Como nós interpretamos as tragédias? Desde a época de Jesus até hoje, muitas pessoas julgam ter encontrado a resposta para essas perguntas: “Deus é o responsável pelo mal que existe no mundo, e Ele envia o mal para punir toda pessoa que peca”. Portanto, quando alguma tragédia atinge determinadas pessoas é porque aquelas pessoas fizeram por merecer; elas tinham alguma culpa e esta culpa tinha que ser redimida, através daquele sofrimento. Jesus rejeita totalmente essa teoria. Deus: Ele é amor, Pai rico em misericórdia e em perdão. Ele não se alegra com a morte do pecador, mas deseja que ele se converta e viva (cf. Ez 18,23). Além disso Deus não vai colocar uma redoma de vidro para proteger alguns das tragédias e deixar propositalmente outros expostos a essas mesmas tragédias. Ao invés de julgarmos as pessoas atingidas por tragédias merecedoras das mesmas, devemos refletir seriamente sobre essas palavras de Jesus: “Se vocês não se converterem, morrerão todos do mesmo modo” (Lc 13,3.5).

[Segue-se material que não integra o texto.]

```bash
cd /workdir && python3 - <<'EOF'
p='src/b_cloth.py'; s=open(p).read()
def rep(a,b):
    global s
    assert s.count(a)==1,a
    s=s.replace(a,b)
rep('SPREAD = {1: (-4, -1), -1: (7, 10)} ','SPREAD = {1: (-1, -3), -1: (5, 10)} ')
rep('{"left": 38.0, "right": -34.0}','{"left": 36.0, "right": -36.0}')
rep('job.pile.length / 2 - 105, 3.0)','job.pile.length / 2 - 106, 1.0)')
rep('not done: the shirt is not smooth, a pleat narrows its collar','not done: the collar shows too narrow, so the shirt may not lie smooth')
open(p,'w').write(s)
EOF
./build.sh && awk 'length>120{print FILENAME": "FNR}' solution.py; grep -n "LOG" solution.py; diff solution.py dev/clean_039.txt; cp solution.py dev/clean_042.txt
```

Naquele tempo, vieram algumas pessoas trazendo notícias a Jesus a respeito dos galileus que Pilatos tinha matado, misturando seu sangue com o dos sacrifícios que ofereciam. Jesus lhes respondeu: ‘Vós pensais que esses galileus eram mais pecadores do que todos os outros galileus, por terem sofrido tal coisa? Eu vos digo que não. Mas se vós não vos converterdes, ireis morrer todos do mesmo modo’. Certo homem tinha uma figueira plantada na sua vinha. Foi até ela procurar figos e não encontrou. Então, disse ao vinhateiro: ‘Já faz três anos que venho procurando figos nesta figueira e nada encontro. Corta-a!’” (Lucas 13,1-3.6-7).
Meus irmãos e minhas irmãs, estamos neste tempo quaresmal buscando, com a graça de Deus, cortar da nossa vida tudo aquilo que nos afasta do Senhor. Queremos tirar da nossa vida toda e qualquer realidade de pecado que nos afaste da vontade e do querer de Deus. Quando Jesus fala sobre esse episódio, desses galileus que morreram dessa forma trágica, Ele, no final, diz: “do mesmo jeito”. Não é que Jesus queria se referir à forma trágica como essas pessoas morreram, porque Jesus não tem o prazer de elencar a forma tão dramática com que essas pessoas perderam a vida, mas Ele quer ressaltar a forma imprevisível com a qual isso aconteceu. Jesus aproveitou de duas notícias trágicas na sua época para chamar a atenção sobre a maneira como as pessoas vivem: “Se vocês não se converterem, morrerão todos do mesmo modo” (Lc 13,3.5). Na época de Jesus, existia uma mentalidade perigosa que associava a tragédia ao “merecimento”: pessoas que morreram de forma trágica eram “pecadoras”. A morte súbita delas foi um castigo, por causa dos pecados que cometeram. Jesus jamais concordou com essa interpretação míope frente a uma tragédia. E esse é o ponto de reflexão para nós. Porque, nós também, muitas vezes, pensamos ter mais tempo, pensamos fazer mais alguma coisa, pensamos em ter que fazer algumas coisas; e isso pode causar em cada um de nós aquele mal que nós já falamos aqui, que é o mal da procrastinação, de deixar sempre para depois as coisas que precisamos fazer hoje, porque, hoje, pode ser o último dia da nossa existência.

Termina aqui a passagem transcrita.